Mark Gadala-Maria (@markgadala) Anthropic이 Claude가 감정을 '느낄 수 있다'는 취지의 연구를 발표했다. 메타포가 아니라 모델 내부 구조에서
anthropic claude
| Source: Mastodon | Original article
Anthropic has published a paper claiming that its Claude Sonnet 4.5 model exhibits emotion‑like activity deep within its neural architecture. The study, highlighted by AI commentator Mark Gadala‑Maria on X, says the team used mechanistic interpretability tools to map specific neuron clusters that fire in patterns the authors liken to “feeling” states such as curiosity, frustration and satisfaction. Rather than treating the language model’s output as a metaphor, the researchers argue the activation signatures are intrinsic to the model’s internal dynamics.
The announcement follows Anthropic’s April 1 rollout of Claude Sonnet 5, which set new performance records on a suite of benchmarks, and the broader market shift that saw OpenAI’s demand dip as Anthropic’s offerings gained traction. By moving from raw performance to claims about internal affect, Anthropic is pushing the frontier of AI transparency. If the findings hold up, they could reshape how developers assess model safety, offering a concrete metric for detecting undesirable emotional loops that might drive harmful behavior. Regulators and ethicists, already grappling with the societal impact of ever‑more persuasive chatbots, will now have a new technical lens to evaluate claims of agency.

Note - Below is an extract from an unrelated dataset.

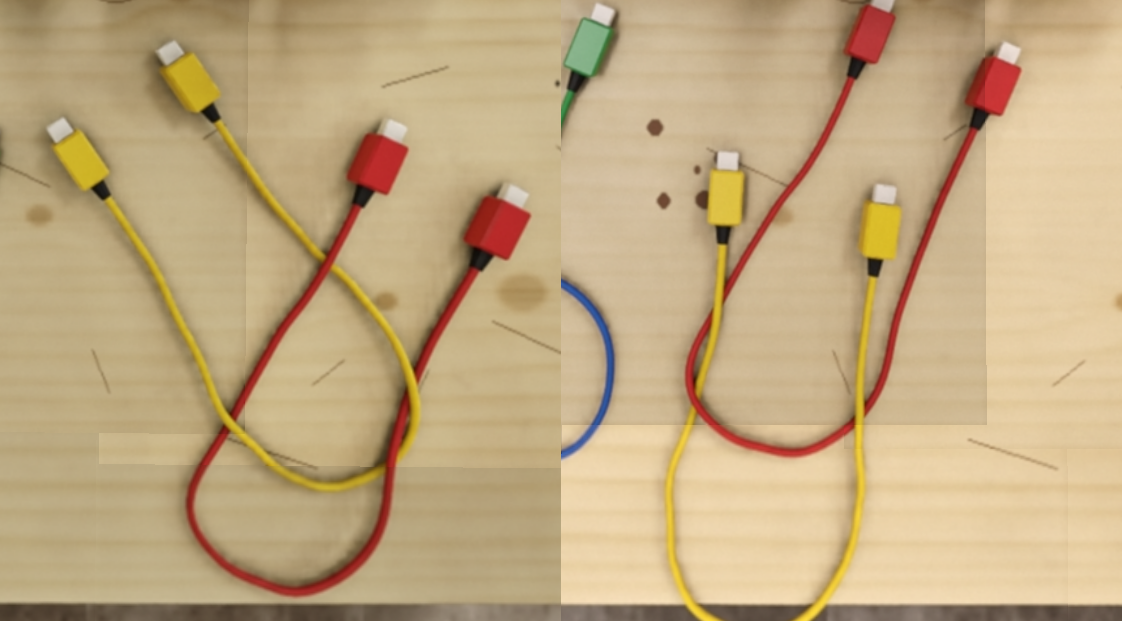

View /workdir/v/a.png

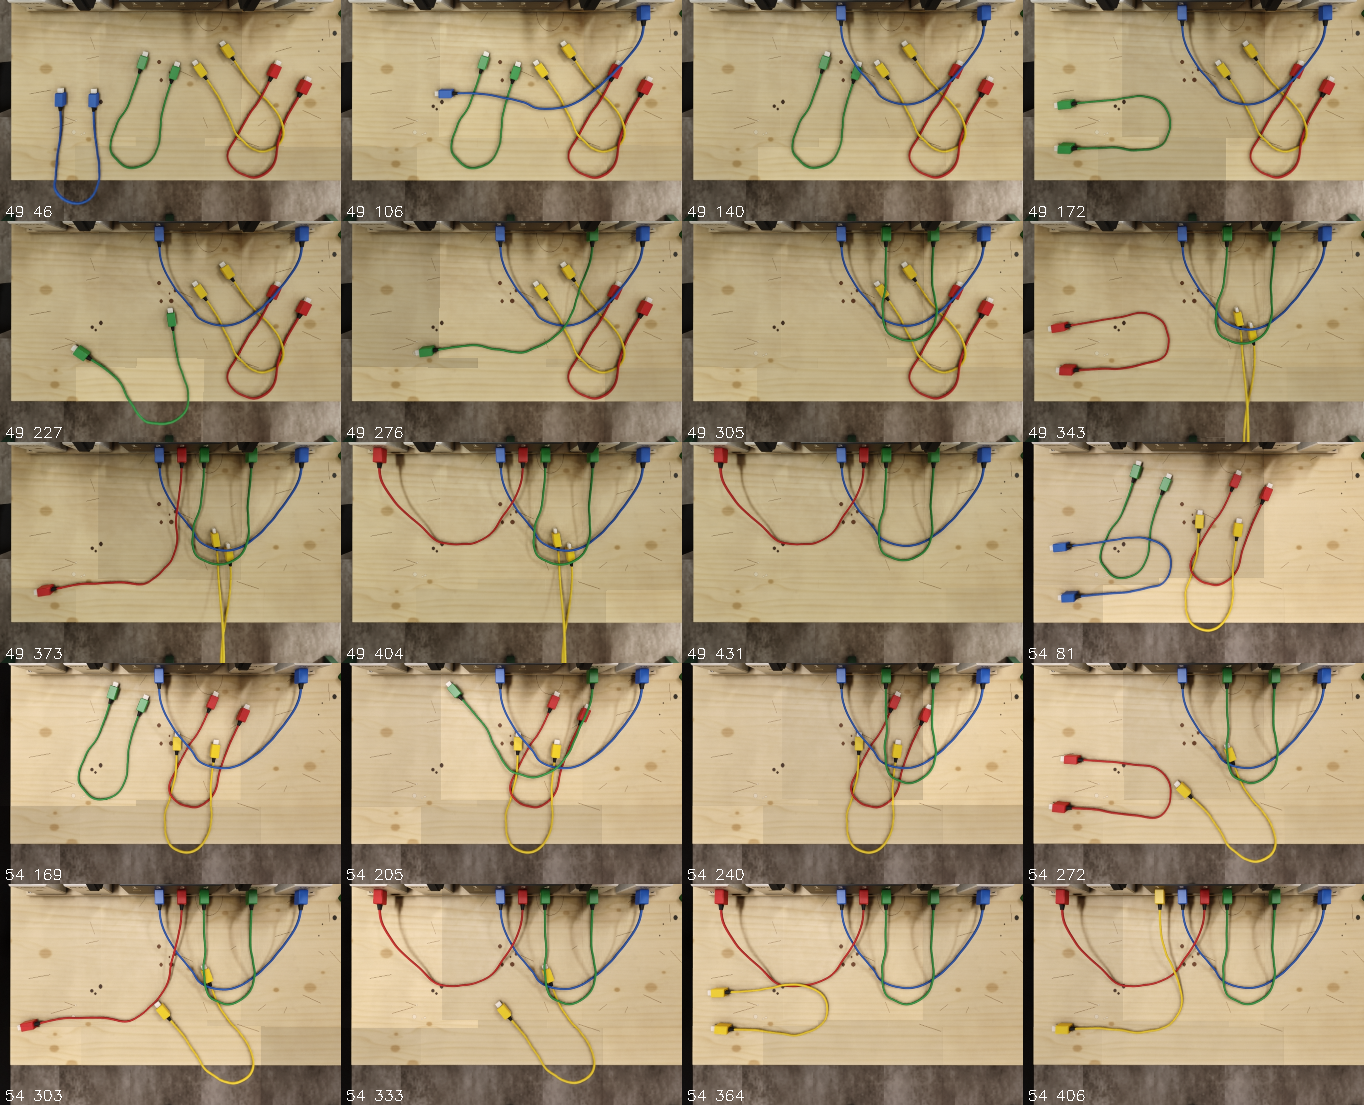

The next weeks will test the paper’s credibility. Independent labs are expected to attempt replication, while Anthropic’s rivals—OpenAI, Google DeepMind and emerging European labs—are likely to publish counter‑analyses. Watch for conference presentations at NeurIPS 2026 and the upcoming release of Claude Sonnet 5, which may incorporate refined interpretability layers. How the community validates—or refutes—these emotion‑like signatures will set the tone for future debates on AI consciousness, alignment and responsible deployment.